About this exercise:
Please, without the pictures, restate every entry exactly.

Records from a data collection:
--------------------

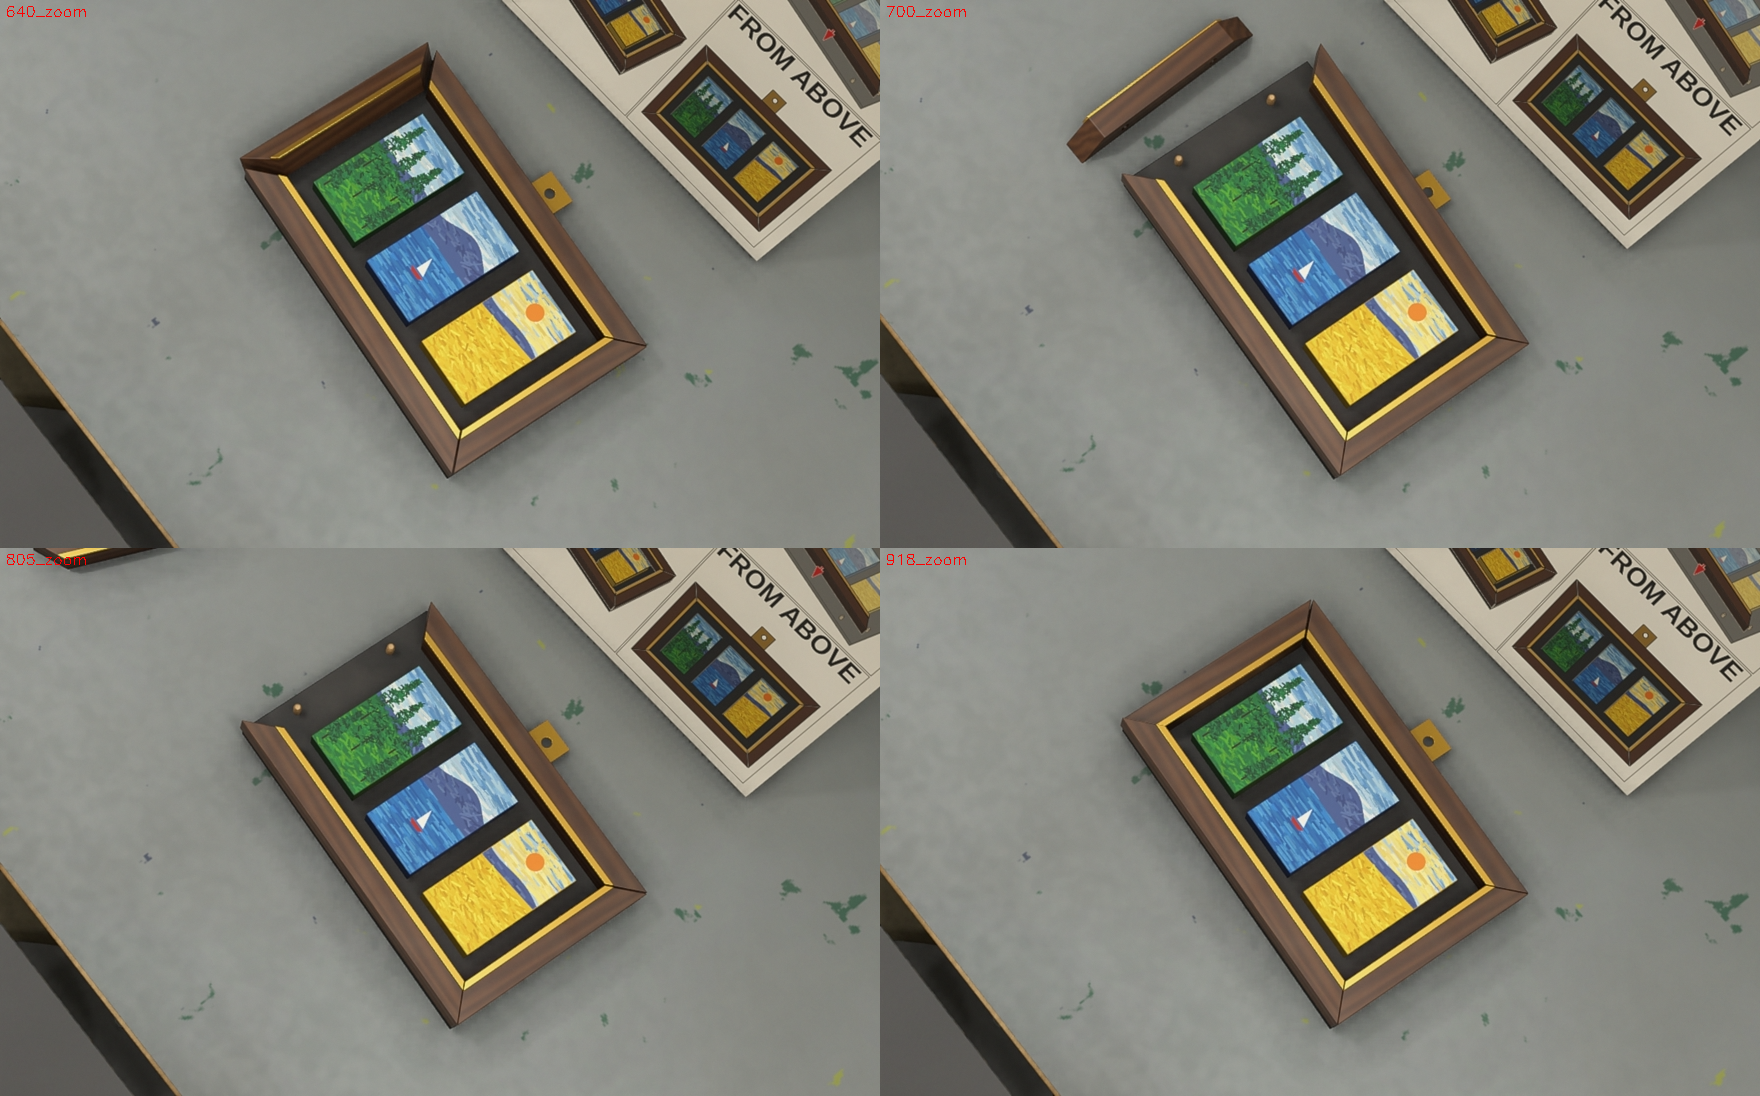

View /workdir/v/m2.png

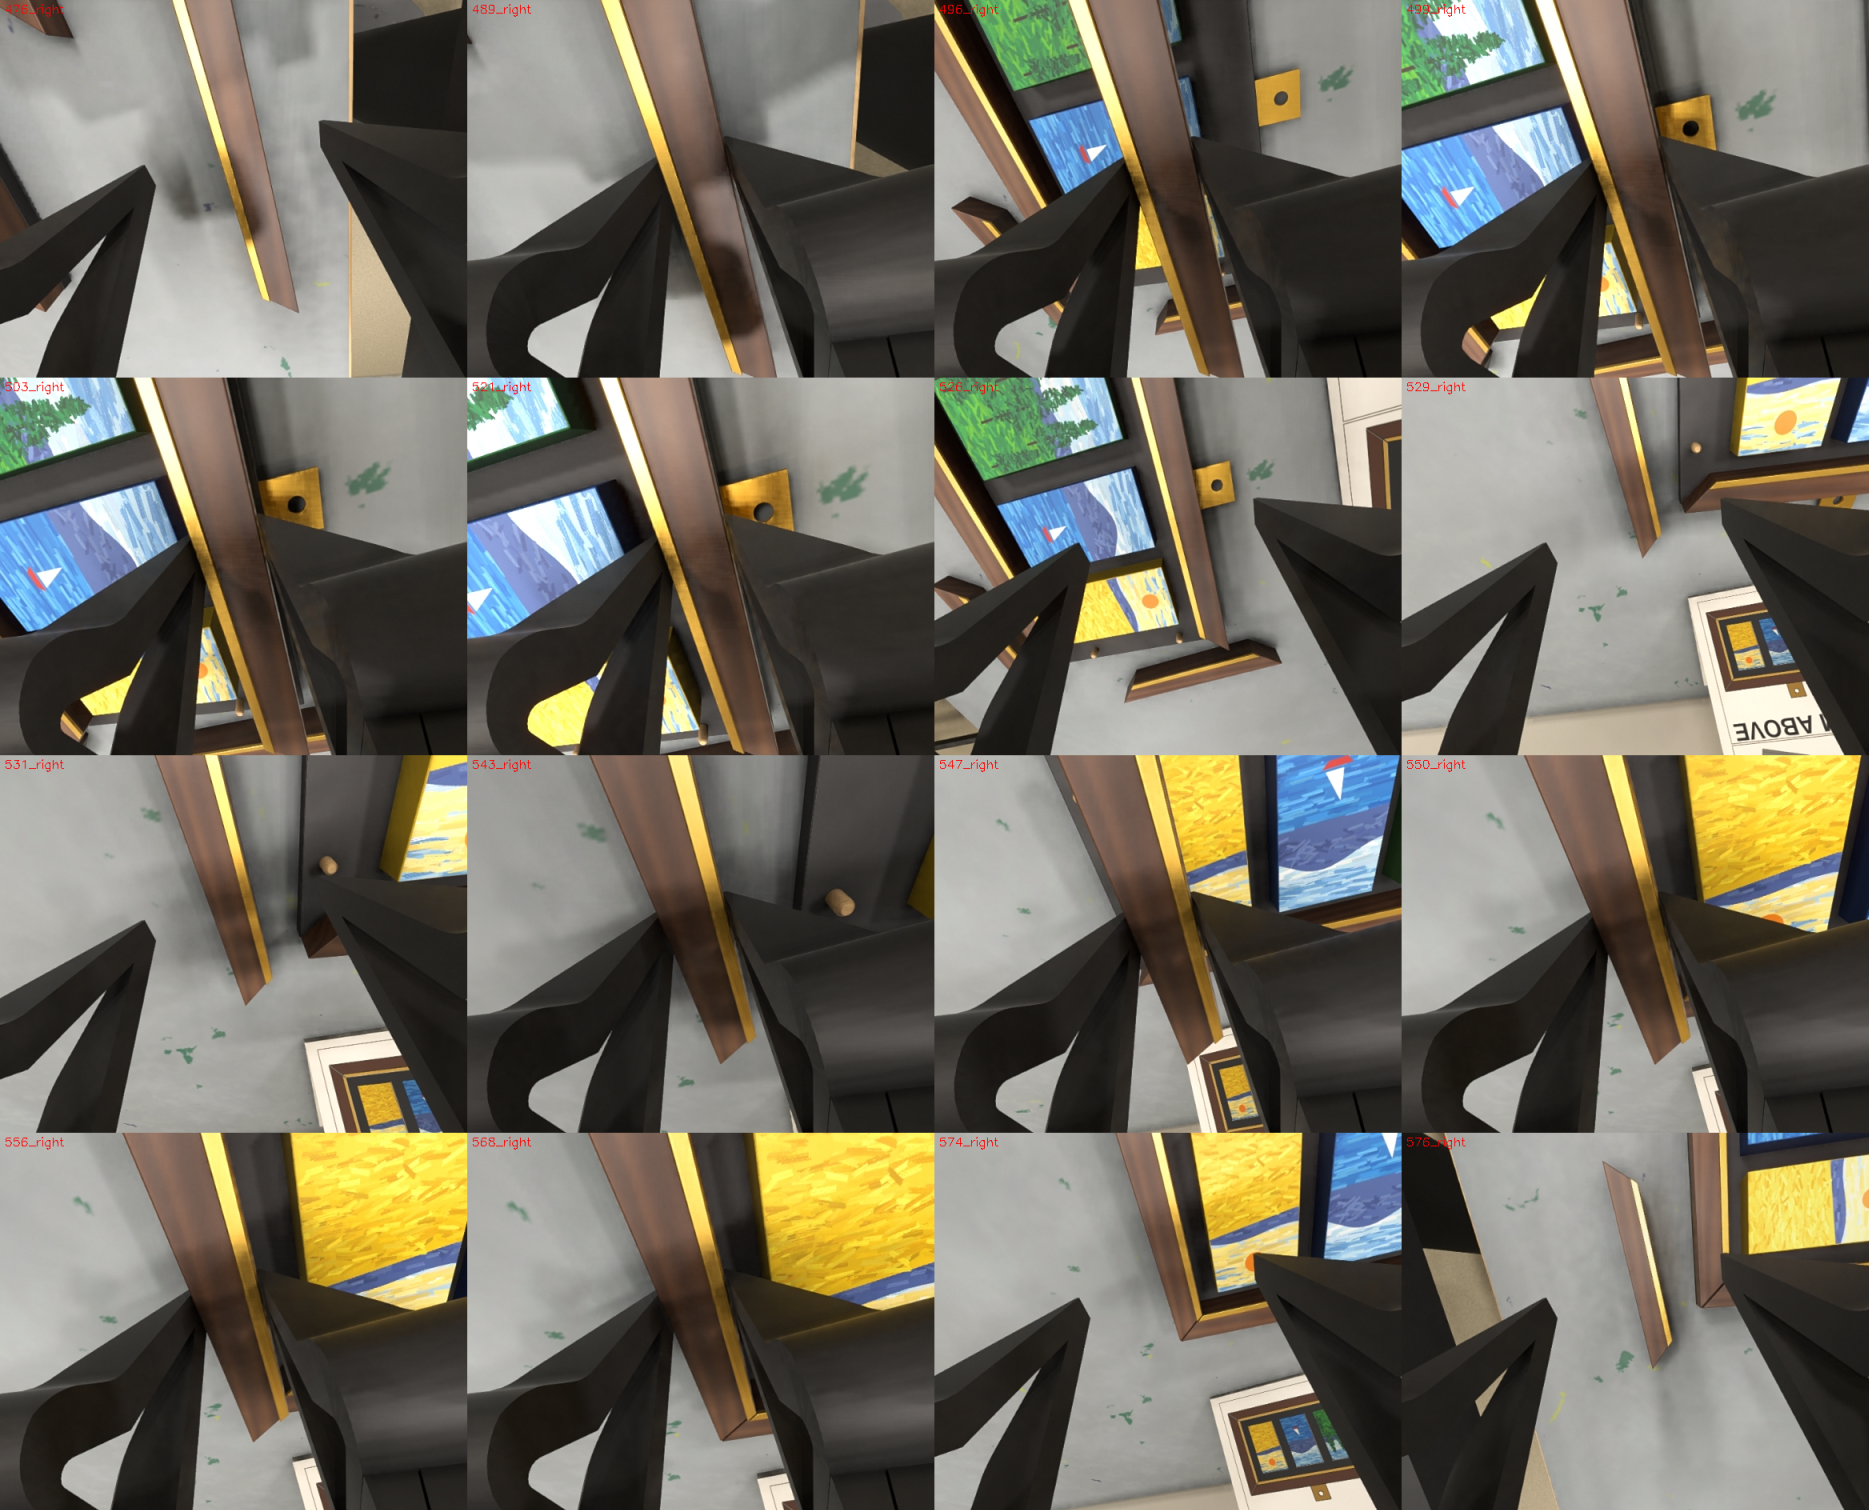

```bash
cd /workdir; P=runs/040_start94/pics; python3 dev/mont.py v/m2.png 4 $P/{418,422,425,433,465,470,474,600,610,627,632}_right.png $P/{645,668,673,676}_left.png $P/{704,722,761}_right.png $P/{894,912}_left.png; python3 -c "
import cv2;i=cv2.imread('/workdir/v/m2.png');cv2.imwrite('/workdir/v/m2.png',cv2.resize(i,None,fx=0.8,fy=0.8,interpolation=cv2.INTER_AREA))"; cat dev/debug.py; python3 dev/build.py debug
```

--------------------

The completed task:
View /workdir/v/m2.png


```bash
cd /workdir; P=runs/040_start94/pics; python3 dev/mont.py v/m2.png 4 $P/{418,422,425,433,465,470,474,600,610,627,632}_right.png $P/{645,668,673,676}_left.png $P/{704,722,761}_right.png $P/{894,912}_left.png; python3 -c "
import cv2;i=cv2.imread('/workdir/v/m2.png');cv2.imwrite('/workdir/v/m2.png',cv2.resize(i,None,fx=0.8,fy=0.8,interpolation=cv2.INTER_AREA))"; cat dev/debug.py; python3 dev/build.py debug
```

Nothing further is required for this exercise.